Download and prepare the dataset by running:
python -m mess.prepare_datasets.prepare_cub_200
If the download does not work, download the images and annotations manually and place the unzipped dataset in your Detectron2 dataset folder (default: datasets/
). Then run the script again.
Downloads:
Images: https://data.caltech.edu/records/65de6-vp158/files/CUB_200_2011.tgz
Annotations: https://data.caltech.edu/records/w9d68-gec53/files/segmentations.tgz
Registered name: cwfid_sem_seg_test
Dataset page: https://github.com/cwfid/dataset
Paper: Haug, S., & Ostermann, J. (2015). A crop/weed field image dataset for the evaluation of computer vision based precision agriculture tasks. In Computer Vision-ECCV 2014 Workshops: Zurich, Switzerland, September 6-7 and 12, 2014, Proceedings, Part IV 13 (pp. 105-116). Springer International Publishing.

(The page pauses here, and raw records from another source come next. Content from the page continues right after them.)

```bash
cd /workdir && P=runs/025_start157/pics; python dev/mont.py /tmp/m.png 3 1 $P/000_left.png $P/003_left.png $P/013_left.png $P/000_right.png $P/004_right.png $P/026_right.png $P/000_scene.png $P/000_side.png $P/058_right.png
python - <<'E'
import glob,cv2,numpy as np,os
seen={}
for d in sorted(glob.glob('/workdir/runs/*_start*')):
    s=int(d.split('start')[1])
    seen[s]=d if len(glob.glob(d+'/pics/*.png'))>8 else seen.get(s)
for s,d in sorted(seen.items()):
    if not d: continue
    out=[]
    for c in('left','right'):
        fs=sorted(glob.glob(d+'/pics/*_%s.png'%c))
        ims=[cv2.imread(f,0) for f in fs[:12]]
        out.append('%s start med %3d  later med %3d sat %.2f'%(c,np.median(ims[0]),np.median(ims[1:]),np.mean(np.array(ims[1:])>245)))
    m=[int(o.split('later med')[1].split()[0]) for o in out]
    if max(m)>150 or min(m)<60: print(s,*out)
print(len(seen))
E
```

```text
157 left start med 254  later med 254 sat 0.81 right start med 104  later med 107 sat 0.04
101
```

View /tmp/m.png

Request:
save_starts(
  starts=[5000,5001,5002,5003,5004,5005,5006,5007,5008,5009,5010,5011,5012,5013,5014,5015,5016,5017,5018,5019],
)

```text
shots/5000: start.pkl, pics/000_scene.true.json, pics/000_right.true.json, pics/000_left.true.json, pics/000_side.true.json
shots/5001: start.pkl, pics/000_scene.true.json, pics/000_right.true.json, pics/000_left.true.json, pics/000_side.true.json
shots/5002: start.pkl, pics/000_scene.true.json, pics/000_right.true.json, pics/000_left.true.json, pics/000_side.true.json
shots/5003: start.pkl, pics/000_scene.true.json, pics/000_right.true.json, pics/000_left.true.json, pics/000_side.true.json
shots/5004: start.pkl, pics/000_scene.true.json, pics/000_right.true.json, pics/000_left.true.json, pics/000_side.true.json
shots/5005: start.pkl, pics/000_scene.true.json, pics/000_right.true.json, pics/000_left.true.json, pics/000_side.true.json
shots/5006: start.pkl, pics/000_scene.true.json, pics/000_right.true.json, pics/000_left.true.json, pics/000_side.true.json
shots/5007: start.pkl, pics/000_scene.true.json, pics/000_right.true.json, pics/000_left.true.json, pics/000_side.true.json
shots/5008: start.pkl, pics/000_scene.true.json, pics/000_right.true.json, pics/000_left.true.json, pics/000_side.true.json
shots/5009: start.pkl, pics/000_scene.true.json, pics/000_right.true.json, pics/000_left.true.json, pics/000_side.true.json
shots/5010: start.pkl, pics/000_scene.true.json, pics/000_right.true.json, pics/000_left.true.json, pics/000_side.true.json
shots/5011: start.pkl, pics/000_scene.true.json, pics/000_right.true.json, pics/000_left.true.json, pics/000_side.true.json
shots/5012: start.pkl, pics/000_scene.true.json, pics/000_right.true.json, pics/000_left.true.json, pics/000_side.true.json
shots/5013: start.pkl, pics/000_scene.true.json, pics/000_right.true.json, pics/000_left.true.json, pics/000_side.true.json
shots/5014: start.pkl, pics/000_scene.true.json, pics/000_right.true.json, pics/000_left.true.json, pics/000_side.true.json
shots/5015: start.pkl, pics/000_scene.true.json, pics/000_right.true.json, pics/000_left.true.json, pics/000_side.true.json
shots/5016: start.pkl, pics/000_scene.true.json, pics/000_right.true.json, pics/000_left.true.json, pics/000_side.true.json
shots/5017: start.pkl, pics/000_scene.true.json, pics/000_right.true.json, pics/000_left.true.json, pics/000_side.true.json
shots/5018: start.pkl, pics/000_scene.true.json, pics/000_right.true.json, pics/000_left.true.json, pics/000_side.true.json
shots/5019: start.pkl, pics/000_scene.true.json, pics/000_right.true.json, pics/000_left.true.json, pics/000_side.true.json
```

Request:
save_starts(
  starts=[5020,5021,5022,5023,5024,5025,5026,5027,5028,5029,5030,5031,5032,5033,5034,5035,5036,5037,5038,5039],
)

Licence: https://github.com/cwfid/dataset
Citiation requested. Non-commercial use only.
Download and prepare the dataset by running:
python -m mess.prepare_datasets.prepare_cwfid
If the download does not work, download the git repo manually and place the dataset folder as cwfid
in your Detectron2 dataset folder (default: datasets/
). Then run the script again.
We provide all BibTeX entries for the dataset papers in the datasets.bib file. The BibTeX entries are named after the dataset with the pattern "Dataset", while " " and "-" are removed from the name.